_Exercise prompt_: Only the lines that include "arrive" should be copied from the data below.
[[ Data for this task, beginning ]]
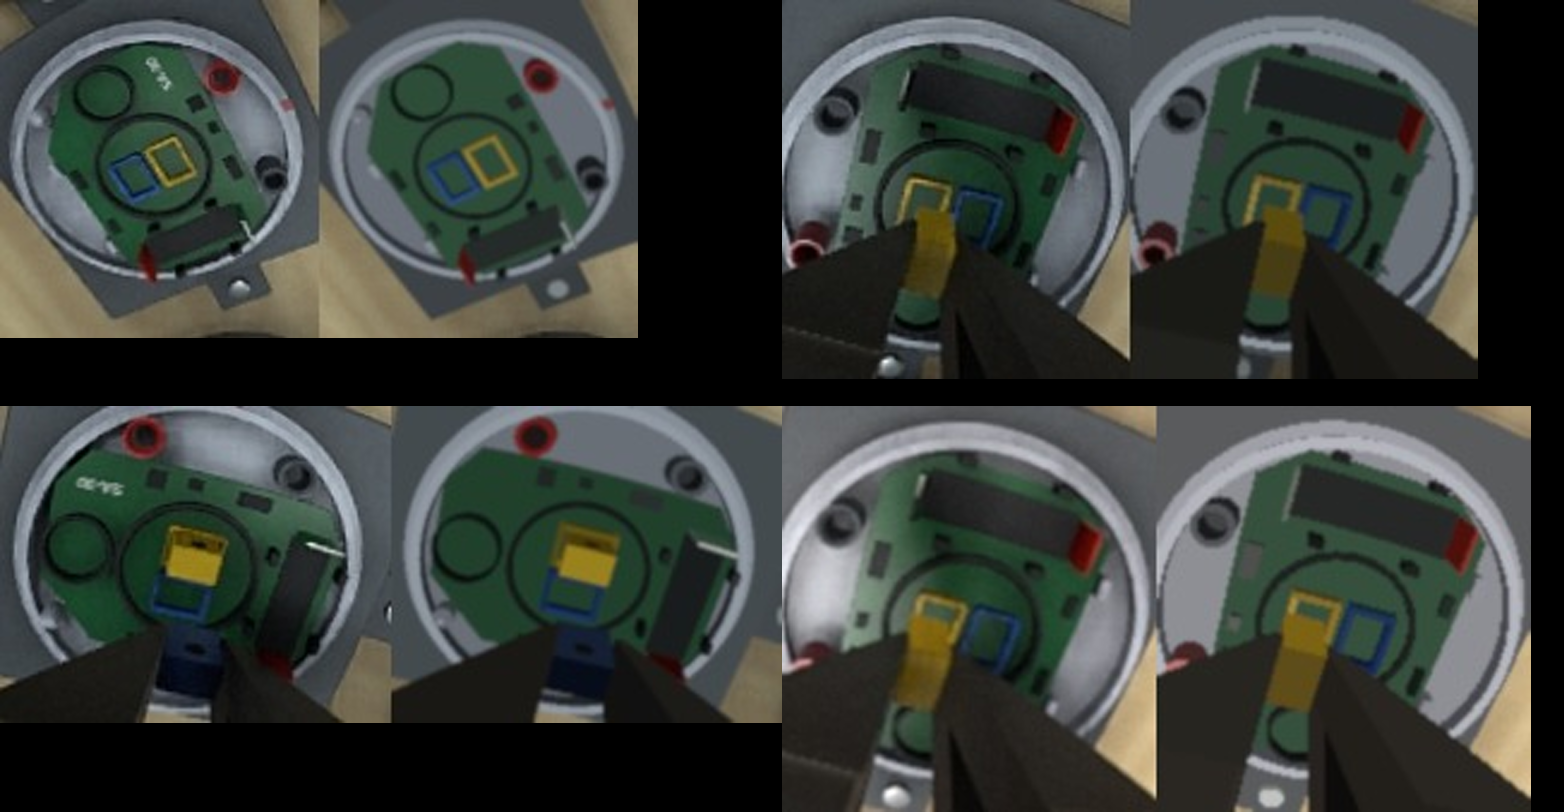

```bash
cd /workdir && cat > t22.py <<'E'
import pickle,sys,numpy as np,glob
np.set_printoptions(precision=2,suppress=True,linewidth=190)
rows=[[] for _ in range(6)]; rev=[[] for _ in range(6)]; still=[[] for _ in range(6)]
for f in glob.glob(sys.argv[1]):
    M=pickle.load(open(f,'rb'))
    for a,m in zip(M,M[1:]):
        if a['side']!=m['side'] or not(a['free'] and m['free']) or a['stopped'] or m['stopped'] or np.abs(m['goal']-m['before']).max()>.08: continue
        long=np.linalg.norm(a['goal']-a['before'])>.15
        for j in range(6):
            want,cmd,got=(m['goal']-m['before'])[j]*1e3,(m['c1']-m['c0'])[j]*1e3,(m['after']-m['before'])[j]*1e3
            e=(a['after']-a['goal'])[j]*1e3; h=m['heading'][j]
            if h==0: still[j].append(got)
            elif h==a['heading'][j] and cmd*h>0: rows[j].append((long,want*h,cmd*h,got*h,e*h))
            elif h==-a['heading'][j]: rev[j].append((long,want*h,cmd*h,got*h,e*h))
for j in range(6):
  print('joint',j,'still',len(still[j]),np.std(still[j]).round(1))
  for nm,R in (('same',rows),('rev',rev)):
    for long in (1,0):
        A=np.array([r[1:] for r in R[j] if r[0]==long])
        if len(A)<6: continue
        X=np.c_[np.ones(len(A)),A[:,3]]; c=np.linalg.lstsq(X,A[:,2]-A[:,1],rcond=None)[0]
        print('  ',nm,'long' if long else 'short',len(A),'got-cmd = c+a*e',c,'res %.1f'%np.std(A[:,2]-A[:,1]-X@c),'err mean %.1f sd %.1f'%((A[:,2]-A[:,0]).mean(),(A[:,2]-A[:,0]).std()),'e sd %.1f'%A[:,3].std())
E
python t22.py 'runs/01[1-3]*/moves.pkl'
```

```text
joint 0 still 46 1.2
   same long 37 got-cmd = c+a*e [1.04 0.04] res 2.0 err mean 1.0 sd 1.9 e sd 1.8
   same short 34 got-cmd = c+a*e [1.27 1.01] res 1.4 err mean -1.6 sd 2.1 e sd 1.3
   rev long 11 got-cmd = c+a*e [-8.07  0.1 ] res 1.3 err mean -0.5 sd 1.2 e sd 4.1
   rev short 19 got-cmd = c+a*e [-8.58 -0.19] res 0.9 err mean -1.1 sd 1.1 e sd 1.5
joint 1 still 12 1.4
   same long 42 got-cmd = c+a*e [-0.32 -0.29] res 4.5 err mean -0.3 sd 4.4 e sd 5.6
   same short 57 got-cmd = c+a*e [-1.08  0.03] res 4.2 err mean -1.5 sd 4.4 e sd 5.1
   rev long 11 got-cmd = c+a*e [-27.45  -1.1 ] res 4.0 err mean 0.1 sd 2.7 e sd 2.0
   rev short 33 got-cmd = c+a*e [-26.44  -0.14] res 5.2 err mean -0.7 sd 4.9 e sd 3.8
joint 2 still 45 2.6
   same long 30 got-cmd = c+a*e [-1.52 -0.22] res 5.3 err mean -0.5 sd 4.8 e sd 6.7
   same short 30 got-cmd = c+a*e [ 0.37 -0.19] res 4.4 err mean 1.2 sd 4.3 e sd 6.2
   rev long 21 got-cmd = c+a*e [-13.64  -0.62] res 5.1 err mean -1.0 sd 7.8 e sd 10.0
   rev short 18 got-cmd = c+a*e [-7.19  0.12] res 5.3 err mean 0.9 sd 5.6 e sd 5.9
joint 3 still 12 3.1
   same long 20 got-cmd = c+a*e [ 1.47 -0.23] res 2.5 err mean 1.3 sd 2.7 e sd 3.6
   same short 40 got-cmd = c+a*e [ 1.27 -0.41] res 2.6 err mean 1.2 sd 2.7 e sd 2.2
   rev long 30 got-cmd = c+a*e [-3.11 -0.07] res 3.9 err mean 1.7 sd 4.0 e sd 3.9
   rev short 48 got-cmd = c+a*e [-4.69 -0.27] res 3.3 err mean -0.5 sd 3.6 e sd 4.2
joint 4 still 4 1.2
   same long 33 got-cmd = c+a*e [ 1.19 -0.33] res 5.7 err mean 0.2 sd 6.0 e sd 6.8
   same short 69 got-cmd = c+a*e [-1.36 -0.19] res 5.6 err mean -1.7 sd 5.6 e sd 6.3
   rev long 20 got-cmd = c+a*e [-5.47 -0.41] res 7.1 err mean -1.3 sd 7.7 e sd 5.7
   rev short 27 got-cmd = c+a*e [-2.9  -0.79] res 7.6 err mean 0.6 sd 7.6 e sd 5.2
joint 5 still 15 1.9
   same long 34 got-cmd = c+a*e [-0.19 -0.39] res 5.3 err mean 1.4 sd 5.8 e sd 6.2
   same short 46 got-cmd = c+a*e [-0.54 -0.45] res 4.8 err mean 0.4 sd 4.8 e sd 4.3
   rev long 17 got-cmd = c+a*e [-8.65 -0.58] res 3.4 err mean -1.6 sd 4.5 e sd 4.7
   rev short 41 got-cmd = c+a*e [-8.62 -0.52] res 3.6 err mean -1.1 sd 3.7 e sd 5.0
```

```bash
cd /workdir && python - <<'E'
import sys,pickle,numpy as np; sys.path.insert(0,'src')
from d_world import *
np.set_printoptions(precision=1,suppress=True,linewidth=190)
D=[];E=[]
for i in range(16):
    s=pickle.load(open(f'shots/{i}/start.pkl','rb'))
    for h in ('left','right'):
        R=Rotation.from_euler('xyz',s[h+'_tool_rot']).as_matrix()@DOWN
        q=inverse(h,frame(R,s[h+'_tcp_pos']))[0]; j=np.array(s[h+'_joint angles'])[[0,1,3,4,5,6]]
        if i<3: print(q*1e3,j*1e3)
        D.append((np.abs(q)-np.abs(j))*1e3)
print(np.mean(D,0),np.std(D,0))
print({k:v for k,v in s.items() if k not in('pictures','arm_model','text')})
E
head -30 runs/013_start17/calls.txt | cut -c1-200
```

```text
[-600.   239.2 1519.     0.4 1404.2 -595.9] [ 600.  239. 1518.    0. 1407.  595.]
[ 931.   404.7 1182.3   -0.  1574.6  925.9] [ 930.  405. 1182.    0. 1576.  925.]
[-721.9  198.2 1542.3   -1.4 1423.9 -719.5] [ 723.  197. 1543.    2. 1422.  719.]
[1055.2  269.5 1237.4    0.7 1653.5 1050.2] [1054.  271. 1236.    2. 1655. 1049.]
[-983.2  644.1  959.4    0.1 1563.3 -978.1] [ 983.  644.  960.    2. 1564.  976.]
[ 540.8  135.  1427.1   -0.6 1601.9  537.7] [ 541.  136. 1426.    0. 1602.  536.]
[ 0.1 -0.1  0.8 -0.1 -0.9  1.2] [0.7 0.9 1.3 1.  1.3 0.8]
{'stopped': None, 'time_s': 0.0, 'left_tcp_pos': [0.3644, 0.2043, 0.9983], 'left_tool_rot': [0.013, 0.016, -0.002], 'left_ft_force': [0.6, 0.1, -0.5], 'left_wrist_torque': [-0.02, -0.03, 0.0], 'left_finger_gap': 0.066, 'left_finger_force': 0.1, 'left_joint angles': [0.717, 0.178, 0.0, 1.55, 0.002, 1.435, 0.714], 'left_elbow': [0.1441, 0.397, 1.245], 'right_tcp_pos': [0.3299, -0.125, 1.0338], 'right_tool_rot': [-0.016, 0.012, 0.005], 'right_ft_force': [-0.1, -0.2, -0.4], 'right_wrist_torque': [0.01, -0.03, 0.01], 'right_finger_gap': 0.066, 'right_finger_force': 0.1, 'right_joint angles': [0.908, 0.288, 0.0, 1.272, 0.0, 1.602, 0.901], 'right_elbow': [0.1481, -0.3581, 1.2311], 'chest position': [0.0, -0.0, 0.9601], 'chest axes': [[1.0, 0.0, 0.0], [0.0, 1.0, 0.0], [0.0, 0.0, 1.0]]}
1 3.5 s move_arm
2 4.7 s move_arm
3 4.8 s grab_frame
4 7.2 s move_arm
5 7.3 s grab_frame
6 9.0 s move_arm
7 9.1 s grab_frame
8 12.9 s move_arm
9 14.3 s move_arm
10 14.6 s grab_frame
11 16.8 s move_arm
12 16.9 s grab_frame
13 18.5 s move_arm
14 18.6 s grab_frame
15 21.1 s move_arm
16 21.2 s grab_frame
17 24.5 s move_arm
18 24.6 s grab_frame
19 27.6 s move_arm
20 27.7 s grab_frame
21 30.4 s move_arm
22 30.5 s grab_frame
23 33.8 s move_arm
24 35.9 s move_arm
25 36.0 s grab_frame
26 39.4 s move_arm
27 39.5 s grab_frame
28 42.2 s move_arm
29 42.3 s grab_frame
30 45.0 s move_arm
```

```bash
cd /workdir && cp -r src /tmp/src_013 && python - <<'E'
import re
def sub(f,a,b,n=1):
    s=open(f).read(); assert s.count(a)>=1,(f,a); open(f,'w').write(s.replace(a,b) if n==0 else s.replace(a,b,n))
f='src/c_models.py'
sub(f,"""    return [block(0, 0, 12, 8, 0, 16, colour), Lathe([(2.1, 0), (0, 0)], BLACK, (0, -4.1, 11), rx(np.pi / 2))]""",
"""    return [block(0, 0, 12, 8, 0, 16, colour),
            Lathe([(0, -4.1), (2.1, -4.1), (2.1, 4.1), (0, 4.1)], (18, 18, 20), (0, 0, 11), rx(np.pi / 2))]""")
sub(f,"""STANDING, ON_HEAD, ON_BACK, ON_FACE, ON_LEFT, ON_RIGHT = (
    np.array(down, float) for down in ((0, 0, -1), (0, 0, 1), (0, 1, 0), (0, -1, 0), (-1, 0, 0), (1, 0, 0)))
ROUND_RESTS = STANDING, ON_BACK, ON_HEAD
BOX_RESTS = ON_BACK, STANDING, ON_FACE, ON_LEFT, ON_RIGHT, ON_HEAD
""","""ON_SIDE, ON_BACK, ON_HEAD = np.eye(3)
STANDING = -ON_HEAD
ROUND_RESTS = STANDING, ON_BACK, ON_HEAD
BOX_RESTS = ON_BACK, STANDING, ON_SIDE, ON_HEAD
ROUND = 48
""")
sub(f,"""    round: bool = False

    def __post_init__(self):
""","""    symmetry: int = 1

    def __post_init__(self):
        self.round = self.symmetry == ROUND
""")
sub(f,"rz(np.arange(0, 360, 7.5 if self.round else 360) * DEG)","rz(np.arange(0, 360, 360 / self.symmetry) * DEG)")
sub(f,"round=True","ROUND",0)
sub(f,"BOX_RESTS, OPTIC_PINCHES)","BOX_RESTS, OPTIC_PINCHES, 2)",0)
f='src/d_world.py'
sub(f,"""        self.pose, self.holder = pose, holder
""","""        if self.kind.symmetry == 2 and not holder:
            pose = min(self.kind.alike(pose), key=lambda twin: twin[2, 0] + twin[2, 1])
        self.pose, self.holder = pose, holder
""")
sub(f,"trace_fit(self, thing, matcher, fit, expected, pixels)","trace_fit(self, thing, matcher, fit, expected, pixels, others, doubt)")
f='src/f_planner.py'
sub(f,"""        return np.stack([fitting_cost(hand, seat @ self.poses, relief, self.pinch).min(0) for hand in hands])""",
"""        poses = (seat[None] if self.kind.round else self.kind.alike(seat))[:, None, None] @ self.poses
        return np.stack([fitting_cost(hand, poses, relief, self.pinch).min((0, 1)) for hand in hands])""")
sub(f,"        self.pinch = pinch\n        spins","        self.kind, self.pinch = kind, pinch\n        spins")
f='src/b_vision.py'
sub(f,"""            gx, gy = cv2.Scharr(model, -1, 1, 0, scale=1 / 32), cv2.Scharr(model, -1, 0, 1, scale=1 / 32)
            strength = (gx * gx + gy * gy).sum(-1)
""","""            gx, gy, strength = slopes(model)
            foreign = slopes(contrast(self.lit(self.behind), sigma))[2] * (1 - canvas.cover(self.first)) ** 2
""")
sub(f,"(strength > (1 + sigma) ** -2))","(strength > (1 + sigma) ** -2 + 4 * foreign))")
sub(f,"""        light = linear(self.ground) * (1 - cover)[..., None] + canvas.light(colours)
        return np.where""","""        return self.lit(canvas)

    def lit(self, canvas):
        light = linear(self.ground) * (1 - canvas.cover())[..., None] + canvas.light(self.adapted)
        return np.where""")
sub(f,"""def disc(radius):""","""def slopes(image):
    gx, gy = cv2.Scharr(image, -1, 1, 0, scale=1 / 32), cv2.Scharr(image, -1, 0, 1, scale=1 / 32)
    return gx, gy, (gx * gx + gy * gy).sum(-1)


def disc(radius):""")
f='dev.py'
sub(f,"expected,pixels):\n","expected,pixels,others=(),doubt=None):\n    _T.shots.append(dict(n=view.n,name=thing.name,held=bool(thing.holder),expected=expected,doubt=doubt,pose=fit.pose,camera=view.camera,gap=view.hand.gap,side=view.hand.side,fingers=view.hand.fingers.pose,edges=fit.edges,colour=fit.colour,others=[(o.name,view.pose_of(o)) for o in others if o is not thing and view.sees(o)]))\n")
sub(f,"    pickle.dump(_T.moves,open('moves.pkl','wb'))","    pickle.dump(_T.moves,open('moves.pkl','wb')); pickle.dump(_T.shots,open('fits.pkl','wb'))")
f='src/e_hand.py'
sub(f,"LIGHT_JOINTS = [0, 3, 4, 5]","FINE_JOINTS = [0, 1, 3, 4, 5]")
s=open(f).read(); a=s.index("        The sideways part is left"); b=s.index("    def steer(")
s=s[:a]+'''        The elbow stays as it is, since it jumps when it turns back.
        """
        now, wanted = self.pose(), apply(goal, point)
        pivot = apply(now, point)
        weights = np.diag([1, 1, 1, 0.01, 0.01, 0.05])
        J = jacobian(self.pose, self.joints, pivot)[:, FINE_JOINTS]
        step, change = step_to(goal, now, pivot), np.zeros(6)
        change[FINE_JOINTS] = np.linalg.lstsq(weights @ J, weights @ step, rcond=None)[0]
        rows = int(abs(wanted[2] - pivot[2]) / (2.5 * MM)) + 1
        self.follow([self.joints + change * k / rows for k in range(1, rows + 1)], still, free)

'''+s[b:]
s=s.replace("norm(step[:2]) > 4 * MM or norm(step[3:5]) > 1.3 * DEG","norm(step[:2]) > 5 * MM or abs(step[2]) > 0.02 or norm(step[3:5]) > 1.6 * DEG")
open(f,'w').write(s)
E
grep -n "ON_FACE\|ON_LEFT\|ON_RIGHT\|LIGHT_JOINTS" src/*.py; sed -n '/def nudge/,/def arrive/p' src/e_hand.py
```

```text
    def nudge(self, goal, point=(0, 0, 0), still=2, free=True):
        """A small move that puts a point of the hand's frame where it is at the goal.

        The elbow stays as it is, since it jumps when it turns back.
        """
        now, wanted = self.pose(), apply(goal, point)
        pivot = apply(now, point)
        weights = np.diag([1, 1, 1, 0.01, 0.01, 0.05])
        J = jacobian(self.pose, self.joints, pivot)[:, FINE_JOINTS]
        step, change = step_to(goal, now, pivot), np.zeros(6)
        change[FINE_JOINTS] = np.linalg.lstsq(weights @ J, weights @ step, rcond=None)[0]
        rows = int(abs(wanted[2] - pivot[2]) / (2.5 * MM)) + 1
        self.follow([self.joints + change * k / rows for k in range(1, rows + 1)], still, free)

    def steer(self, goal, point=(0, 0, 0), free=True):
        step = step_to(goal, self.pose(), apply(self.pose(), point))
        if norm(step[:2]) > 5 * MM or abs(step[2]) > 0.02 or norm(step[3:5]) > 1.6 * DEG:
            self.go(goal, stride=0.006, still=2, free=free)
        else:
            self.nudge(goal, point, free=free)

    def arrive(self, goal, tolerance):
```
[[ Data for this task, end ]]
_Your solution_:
grep -n "ON_FACE\|ON_LEFT\|ON_RIGHT\|LIGHT_JOINTS" src/*.py; sed -n '/def nudge/,/def arrive/p' src/e_hand.py
    def arrive(self, goal, tolerance):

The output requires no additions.